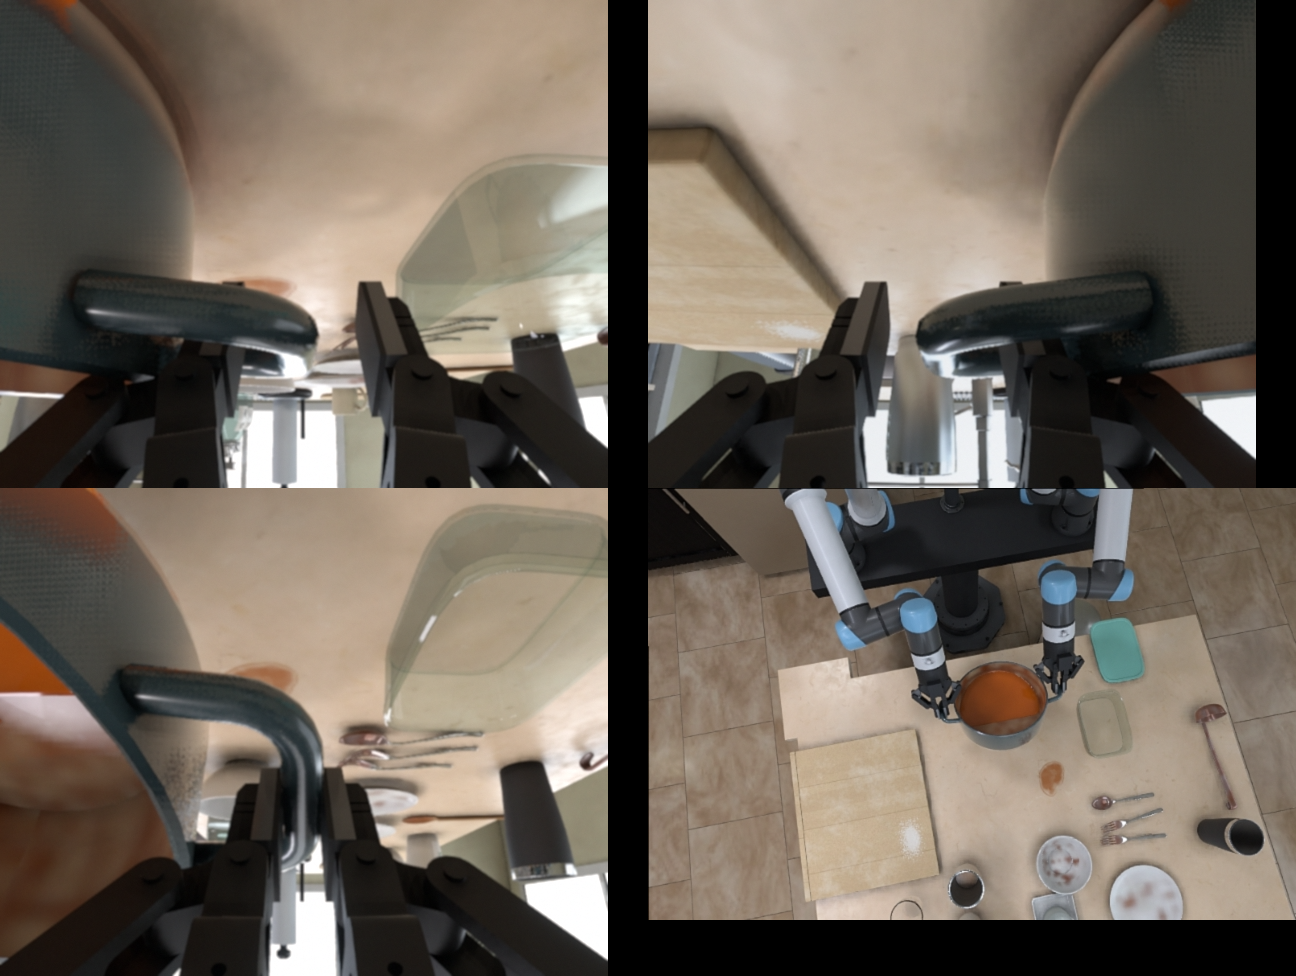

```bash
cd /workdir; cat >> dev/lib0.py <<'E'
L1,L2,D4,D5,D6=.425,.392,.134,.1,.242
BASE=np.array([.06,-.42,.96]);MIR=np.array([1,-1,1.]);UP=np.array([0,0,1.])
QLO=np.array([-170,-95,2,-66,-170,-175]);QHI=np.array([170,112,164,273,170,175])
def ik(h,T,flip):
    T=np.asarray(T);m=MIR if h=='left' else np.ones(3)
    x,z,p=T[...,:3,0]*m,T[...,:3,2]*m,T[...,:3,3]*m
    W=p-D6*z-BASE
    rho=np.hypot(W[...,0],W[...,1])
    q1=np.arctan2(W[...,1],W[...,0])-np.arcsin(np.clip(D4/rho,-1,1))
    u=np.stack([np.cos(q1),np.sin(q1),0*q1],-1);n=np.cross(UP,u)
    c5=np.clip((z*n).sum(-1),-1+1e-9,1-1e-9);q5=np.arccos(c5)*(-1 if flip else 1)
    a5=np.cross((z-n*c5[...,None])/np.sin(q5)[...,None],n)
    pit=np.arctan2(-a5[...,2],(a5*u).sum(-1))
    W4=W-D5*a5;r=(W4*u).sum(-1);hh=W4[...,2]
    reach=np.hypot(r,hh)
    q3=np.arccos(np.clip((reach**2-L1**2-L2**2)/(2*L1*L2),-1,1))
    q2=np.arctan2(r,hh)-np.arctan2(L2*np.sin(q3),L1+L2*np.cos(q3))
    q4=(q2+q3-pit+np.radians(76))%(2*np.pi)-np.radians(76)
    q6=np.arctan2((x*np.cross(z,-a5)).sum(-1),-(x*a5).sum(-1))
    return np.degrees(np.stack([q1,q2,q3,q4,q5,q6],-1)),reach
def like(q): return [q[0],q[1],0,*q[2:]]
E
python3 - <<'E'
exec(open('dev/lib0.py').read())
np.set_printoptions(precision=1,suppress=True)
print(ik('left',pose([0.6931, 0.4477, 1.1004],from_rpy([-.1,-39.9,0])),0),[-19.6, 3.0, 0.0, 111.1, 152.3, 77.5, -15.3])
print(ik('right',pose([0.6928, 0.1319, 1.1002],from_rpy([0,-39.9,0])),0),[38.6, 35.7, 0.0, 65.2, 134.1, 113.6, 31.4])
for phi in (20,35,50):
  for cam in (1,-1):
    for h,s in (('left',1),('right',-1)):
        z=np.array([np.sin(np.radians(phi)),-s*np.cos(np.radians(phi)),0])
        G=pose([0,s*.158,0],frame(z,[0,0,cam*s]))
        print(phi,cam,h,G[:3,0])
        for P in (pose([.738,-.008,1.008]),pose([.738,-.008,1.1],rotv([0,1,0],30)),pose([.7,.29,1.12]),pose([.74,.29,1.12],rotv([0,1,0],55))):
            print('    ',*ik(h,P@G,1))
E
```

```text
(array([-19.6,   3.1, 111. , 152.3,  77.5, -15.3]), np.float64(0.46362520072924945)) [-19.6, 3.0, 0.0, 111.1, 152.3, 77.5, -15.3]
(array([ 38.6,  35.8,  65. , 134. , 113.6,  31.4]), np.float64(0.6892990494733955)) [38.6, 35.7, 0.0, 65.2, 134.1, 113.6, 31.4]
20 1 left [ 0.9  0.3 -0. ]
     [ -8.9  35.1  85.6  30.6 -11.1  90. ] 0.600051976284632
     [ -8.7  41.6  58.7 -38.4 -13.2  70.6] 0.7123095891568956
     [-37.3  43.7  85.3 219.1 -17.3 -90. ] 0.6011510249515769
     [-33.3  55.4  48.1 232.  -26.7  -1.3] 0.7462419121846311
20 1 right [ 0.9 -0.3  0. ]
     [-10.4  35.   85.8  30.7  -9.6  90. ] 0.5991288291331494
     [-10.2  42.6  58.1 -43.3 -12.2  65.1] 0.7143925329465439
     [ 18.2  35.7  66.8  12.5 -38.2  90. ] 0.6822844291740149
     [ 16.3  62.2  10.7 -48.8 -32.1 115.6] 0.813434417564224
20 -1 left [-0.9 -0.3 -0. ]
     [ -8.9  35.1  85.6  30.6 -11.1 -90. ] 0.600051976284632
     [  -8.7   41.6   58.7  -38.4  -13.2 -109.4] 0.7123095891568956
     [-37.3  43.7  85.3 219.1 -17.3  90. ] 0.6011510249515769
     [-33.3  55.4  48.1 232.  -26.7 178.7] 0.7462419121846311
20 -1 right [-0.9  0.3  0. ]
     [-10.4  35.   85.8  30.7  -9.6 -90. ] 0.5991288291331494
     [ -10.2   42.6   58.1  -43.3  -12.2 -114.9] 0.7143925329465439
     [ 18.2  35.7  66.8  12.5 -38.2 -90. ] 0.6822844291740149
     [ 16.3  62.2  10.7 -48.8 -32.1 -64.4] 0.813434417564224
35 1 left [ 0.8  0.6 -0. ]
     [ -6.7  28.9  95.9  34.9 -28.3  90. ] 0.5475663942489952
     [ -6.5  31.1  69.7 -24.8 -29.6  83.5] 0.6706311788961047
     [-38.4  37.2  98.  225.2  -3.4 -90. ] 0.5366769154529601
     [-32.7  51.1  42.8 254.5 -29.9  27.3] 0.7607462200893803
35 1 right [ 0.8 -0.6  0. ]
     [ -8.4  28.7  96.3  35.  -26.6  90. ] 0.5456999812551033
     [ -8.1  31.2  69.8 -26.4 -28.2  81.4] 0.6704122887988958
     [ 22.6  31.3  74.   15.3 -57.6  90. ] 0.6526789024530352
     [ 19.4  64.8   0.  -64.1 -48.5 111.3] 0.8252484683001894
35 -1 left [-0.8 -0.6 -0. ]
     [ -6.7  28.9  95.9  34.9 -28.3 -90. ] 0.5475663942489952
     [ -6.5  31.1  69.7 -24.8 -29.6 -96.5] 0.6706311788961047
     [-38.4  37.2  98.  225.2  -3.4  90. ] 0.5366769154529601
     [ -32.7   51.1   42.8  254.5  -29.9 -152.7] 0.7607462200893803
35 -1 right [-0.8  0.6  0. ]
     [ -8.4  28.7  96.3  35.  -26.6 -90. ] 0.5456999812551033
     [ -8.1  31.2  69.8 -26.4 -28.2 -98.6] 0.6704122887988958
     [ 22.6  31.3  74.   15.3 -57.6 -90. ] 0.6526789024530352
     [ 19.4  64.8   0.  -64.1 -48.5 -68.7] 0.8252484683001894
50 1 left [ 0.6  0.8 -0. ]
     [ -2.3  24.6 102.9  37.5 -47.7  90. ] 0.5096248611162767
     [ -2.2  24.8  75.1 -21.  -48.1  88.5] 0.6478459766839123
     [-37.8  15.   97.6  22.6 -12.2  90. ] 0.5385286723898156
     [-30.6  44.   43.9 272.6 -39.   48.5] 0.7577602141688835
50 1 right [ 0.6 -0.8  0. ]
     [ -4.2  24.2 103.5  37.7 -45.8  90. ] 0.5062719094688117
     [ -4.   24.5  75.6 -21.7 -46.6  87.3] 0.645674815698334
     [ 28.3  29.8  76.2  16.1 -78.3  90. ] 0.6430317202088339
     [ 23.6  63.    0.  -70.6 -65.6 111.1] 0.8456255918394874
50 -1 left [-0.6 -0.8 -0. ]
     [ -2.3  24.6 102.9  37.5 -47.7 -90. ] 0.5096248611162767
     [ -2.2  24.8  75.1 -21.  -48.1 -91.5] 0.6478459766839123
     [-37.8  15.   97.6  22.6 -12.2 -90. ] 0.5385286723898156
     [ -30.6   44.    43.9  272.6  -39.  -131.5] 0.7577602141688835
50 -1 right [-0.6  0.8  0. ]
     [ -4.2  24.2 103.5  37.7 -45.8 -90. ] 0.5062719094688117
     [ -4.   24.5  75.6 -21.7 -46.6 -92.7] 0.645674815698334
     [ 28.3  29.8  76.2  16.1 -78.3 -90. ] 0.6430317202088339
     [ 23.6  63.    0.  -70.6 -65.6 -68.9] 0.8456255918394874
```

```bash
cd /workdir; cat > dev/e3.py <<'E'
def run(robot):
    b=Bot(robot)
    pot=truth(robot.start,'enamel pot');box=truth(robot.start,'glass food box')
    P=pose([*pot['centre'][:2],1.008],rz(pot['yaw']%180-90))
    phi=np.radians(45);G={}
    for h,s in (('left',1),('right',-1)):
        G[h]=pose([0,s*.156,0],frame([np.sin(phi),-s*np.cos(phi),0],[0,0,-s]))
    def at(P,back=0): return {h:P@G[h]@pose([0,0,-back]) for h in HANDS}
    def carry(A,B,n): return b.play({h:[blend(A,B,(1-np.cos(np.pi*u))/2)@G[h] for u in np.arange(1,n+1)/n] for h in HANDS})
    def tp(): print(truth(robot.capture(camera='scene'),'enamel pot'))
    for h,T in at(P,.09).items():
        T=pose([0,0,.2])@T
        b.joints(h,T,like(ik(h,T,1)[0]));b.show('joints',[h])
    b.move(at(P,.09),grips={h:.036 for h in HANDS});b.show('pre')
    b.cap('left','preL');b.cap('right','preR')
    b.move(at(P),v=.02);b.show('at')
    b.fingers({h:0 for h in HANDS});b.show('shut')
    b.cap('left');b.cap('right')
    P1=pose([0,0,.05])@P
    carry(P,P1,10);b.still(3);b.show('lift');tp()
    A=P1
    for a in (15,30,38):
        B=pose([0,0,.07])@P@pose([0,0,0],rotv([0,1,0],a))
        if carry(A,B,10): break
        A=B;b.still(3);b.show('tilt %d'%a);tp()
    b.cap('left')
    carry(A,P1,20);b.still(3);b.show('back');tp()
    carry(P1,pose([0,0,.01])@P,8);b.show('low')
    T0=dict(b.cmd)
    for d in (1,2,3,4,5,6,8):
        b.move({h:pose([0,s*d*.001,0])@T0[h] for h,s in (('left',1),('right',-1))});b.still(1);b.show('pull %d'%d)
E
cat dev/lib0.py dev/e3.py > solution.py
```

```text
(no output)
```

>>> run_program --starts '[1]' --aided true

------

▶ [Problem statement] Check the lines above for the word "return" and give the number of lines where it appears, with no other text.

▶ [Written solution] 4